The first company accounts I've looked at this morning are interims from Johnston Press (LON:JPR), the regional newspapers group. As mentioned in the past, in my opinion the shares in this company are worth nothing, because it is effectively insolvent - i.e. it has higher levels of debt than it will in all likelihood ever be able to repay.

The market disagrees, and is currently valuing Johnston at £106.8m at 16p per share. I think that's crazy, and regard these shares as little more than chips to gamble with. The problem is, they have a declining business, e.g. turnover shrank 9.8% versus the comparable period last year, to £144.3m for the 26 weeks to 29 Jun 2013. Not only is their business declining, but it also has gigantic debt, and the interest cost alone is swallowing up a lot of the still considerable cashflow generated.

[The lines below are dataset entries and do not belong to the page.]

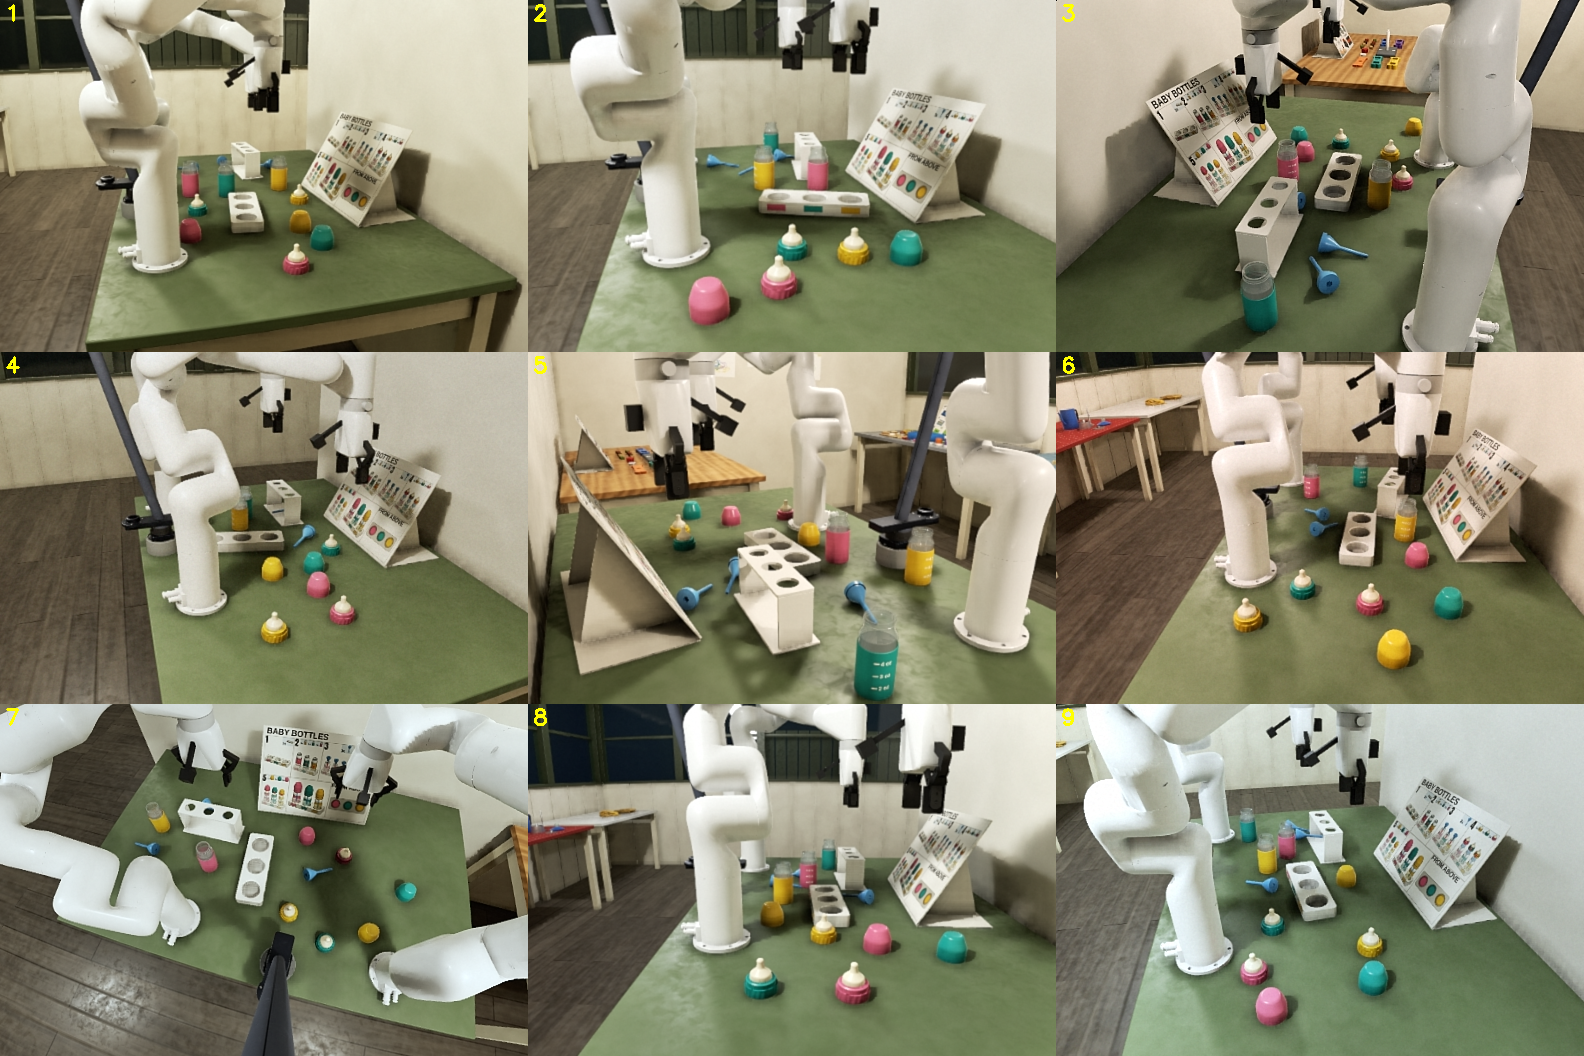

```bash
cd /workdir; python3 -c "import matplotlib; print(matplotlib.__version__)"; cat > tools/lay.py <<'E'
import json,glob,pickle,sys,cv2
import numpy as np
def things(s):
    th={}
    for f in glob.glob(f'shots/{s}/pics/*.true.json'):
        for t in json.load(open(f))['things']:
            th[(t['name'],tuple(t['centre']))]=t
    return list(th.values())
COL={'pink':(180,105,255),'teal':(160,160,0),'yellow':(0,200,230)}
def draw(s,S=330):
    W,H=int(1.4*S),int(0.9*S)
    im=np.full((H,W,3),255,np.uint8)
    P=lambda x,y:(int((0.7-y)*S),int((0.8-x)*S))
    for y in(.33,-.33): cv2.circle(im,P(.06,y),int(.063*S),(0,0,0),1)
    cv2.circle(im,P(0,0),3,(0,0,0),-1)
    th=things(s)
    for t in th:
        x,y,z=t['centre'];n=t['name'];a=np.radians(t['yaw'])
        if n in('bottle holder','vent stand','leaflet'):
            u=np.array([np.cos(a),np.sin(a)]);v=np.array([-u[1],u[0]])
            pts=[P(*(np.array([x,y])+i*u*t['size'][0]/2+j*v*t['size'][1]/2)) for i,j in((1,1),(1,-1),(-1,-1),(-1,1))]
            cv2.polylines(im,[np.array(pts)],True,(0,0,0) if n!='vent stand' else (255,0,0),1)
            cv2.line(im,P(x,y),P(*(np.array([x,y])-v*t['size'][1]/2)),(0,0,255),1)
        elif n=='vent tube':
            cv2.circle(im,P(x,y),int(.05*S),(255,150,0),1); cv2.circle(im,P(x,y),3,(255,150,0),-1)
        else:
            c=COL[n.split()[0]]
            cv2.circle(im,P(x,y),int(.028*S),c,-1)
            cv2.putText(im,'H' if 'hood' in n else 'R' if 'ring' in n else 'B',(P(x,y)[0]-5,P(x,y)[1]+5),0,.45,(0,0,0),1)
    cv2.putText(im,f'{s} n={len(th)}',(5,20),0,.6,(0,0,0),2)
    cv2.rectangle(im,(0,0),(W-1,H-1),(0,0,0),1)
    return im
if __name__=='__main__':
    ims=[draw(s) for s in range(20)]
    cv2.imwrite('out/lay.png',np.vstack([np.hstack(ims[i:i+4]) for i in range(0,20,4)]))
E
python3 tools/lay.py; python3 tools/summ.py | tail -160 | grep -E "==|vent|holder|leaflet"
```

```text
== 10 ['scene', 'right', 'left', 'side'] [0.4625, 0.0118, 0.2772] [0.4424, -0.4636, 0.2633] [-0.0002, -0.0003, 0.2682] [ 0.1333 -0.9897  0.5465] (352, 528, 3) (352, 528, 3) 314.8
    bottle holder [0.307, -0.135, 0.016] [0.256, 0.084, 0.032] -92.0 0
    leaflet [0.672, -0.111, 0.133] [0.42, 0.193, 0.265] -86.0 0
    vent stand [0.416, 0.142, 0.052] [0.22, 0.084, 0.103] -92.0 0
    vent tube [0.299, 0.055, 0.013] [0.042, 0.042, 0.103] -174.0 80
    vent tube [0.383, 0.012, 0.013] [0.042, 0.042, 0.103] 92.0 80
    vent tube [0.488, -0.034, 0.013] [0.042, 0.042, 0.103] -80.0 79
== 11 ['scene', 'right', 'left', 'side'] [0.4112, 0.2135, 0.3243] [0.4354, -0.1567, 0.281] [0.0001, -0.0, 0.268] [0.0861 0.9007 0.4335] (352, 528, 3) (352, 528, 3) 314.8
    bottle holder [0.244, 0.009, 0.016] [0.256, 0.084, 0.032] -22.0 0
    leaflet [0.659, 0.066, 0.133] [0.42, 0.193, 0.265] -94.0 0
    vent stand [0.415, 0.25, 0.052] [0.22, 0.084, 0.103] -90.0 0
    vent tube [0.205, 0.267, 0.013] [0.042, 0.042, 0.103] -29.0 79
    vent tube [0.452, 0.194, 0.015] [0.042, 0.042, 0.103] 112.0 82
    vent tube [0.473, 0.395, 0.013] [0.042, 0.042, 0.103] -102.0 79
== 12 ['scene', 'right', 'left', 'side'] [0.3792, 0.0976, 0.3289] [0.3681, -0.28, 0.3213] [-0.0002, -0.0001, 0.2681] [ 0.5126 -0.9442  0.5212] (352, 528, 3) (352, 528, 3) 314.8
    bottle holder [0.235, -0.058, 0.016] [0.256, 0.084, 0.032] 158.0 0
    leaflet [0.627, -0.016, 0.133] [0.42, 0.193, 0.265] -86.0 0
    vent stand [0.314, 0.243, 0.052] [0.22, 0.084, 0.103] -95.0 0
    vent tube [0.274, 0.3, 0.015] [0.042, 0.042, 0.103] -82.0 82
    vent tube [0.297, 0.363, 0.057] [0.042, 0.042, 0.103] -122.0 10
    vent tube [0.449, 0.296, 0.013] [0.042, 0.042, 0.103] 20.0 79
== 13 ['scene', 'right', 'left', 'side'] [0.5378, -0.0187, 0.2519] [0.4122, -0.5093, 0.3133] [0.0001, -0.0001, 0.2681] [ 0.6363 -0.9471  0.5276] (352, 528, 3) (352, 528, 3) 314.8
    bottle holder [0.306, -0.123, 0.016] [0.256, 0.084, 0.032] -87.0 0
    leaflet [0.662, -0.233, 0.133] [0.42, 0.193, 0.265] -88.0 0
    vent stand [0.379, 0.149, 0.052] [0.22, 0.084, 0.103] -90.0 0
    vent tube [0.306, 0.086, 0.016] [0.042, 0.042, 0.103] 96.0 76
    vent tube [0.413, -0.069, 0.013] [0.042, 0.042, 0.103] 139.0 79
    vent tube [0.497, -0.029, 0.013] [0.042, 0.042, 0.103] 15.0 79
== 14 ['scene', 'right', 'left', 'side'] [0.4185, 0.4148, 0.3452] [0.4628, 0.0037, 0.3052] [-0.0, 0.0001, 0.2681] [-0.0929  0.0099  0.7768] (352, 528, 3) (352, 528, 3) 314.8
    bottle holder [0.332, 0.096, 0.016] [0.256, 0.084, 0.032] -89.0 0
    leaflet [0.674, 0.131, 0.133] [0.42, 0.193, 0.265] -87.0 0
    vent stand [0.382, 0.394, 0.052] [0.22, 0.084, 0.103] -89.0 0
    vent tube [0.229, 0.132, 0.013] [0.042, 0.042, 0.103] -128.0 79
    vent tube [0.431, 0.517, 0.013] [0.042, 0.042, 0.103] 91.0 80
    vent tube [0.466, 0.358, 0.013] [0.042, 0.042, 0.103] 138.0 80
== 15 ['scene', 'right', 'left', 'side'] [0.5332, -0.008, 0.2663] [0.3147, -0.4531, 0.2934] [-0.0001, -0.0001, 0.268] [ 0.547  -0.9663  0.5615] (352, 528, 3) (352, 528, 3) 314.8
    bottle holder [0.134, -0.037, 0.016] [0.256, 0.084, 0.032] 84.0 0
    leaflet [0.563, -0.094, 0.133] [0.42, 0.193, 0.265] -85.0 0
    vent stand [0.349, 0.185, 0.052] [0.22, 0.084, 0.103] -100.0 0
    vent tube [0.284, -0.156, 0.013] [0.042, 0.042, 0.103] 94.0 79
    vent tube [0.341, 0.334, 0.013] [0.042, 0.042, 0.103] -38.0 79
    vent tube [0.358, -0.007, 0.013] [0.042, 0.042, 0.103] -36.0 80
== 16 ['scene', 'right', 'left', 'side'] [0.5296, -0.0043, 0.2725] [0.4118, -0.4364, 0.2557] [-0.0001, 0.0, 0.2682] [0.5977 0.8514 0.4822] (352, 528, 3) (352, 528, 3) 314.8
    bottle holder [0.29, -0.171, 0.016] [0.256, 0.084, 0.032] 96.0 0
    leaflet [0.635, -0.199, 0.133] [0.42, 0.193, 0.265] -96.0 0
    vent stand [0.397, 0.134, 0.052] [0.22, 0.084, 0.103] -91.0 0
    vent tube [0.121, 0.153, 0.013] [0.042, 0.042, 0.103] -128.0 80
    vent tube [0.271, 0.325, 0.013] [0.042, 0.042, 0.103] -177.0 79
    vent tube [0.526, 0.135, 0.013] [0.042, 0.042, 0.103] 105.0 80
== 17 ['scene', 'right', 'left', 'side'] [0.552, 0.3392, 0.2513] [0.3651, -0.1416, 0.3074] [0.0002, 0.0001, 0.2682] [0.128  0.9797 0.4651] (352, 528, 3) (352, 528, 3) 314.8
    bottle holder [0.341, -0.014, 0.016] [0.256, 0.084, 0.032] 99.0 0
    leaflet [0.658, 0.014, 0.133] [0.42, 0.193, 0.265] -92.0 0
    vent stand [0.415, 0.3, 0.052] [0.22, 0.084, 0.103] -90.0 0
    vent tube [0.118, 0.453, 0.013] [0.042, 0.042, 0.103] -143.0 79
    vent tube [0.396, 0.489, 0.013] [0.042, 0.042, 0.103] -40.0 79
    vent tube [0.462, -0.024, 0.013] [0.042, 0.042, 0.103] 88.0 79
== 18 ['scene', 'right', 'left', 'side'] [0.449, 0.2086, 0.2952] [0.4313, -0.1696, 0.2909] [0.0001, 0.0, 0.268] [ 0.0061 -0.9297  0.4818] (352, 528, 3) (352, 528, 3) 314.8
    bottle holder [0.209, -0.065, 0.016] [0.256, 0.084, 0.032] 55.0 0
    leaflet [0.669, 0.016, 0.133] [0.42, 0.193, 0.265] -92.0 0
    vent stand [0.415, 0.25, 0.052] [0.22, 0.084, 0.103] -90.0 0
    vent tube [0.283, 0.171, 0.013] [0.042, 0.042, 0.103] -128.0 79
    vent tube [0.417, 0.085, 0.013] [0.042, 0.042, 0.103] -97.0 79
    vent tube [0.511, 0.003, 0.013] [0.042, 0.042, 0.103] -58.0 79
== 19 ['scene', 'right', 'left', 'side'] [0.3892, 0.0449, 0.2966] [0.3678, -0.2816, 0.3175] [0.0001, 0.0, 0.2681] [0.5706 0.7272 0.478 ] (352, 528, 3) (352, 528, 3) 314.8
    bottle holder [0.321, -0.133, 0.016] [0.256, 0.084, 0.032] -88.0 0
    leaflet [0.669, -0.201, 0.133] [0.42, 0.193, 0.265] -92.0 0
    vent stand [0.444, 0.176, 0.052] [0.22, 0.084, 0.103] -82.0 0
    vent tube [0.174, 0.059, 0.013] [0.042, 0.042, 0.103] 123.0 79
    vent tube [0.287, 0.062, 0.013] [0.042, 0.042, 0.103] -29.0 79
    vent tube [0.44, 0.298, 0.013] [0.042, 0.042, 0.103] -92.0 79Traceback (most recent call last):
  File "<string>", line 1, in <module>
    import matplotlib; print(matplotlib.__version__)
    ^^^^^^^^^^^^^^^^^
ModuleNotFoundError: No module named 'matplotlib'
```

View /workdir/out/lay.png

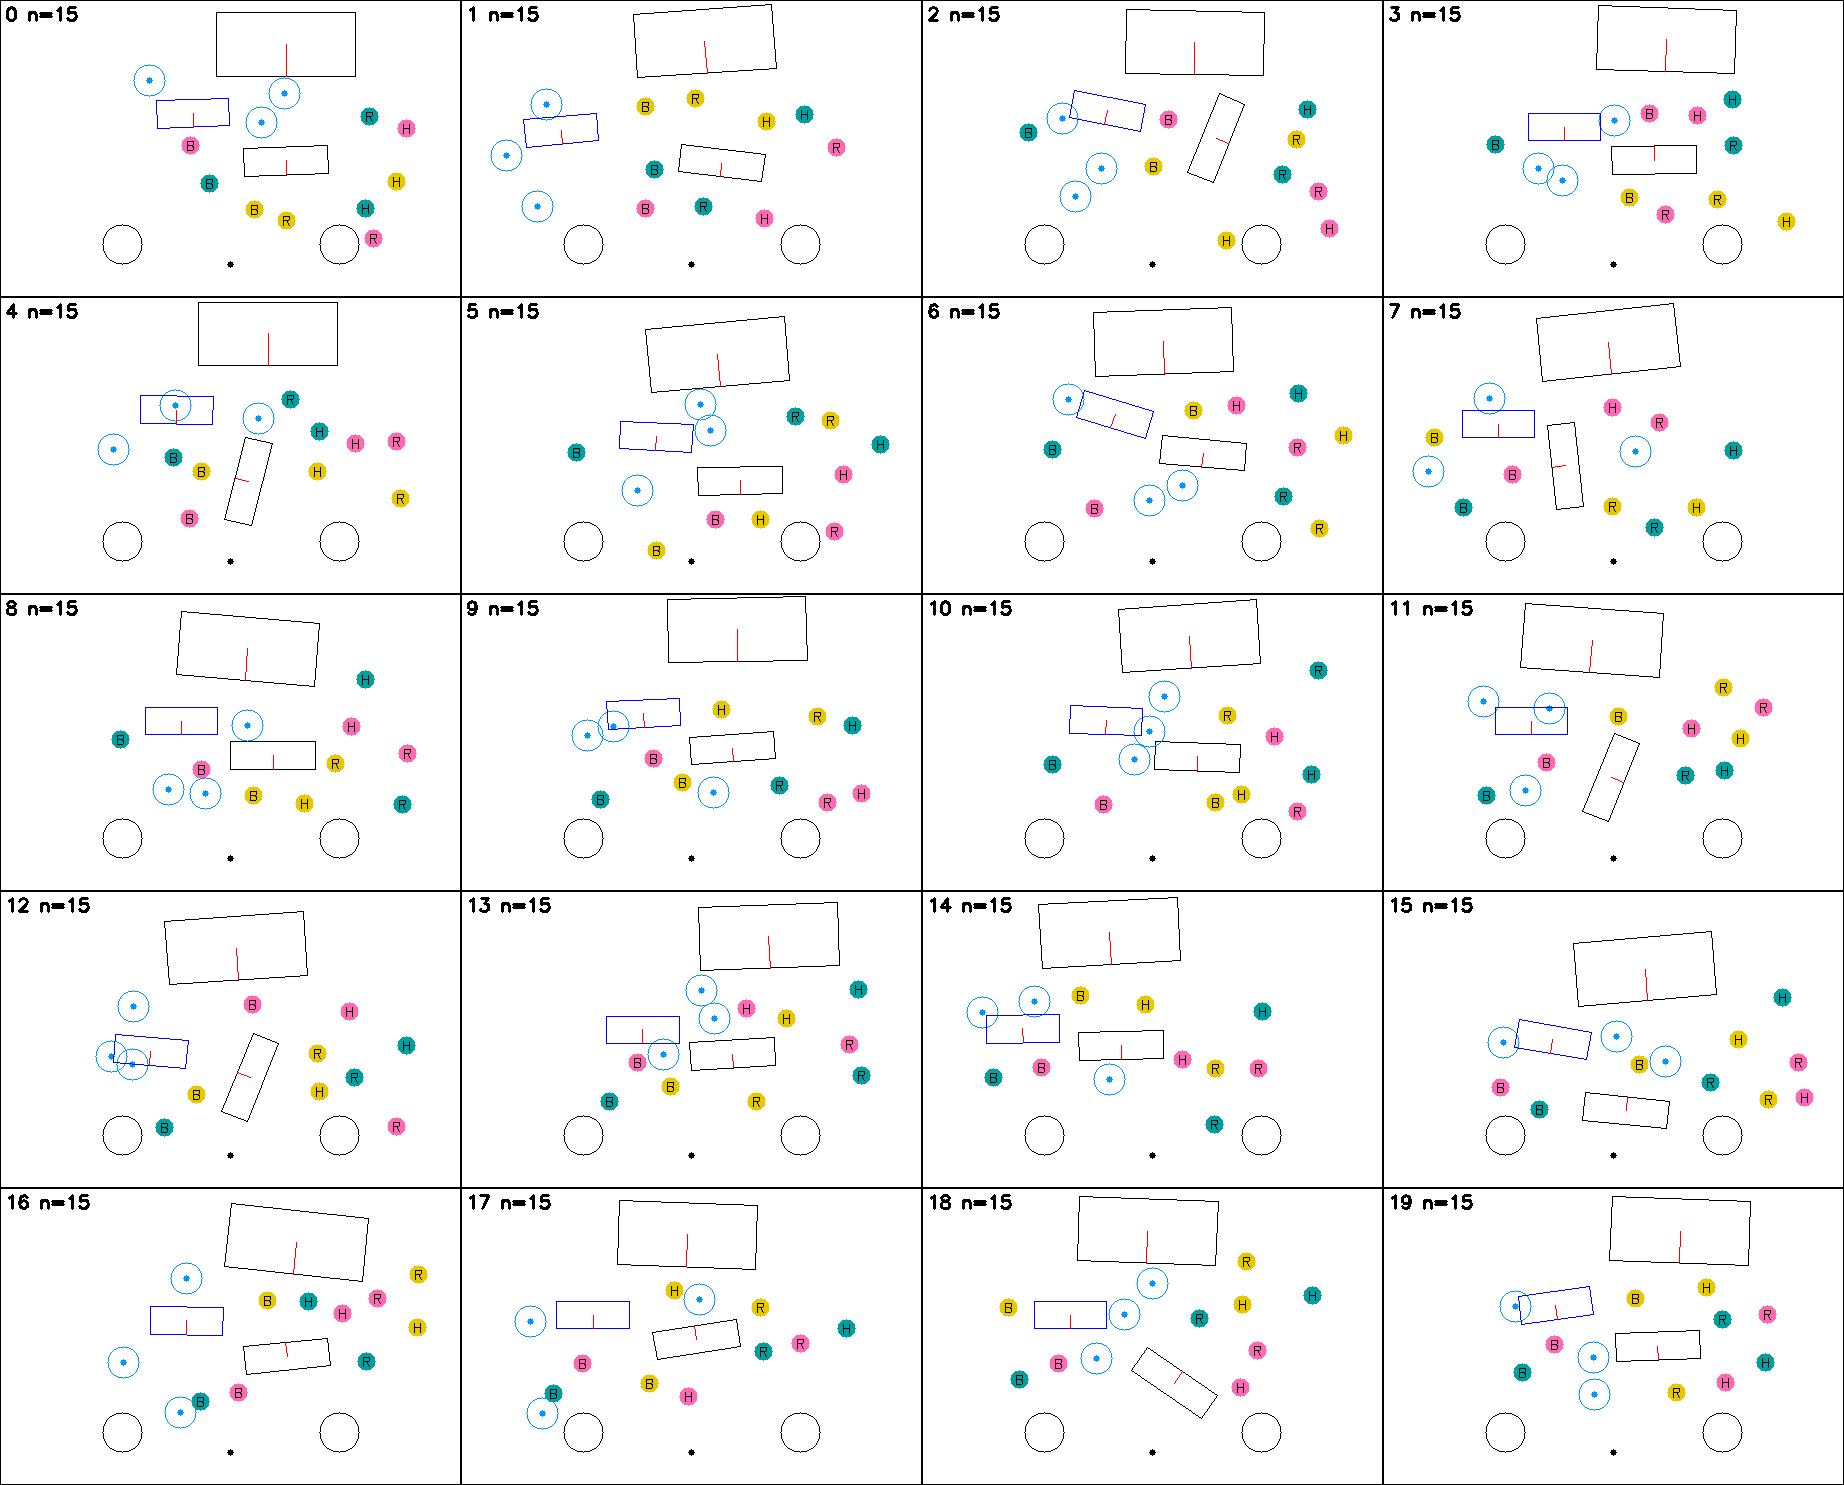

So operating profit of £28.6m was made in this 26 week period in 2013, a very strong operating profit margin of 19.1%. However, interest costs were £20.1m in th period. So the business is effectively being run to service the debt & the pension fund. Net debt has fallen, but at £306.4m simply looks insurmountable.

I don't see how Johnston can possibly both service the interest payments, and repay the capital on that debt. Hence the shares really are worth nothing, because equity ranks behind debt. The only way I can see the market cap of £106.8m making sense, is if you assume that shareholders will be willing to inject more money, alongside perhaps a debt for equity swap, or a write-down of the debt by the Banks.

That is however a pretty herioc assumption to base an investment on, and looks foolish to me.

Most of the debt reduction in the last year appears to have come from one-off payments from News International, on the termination of a long-term printing contract. Without that revenue, it's difficult to see how they will be able to make much more of a dent in net debt after interest costs.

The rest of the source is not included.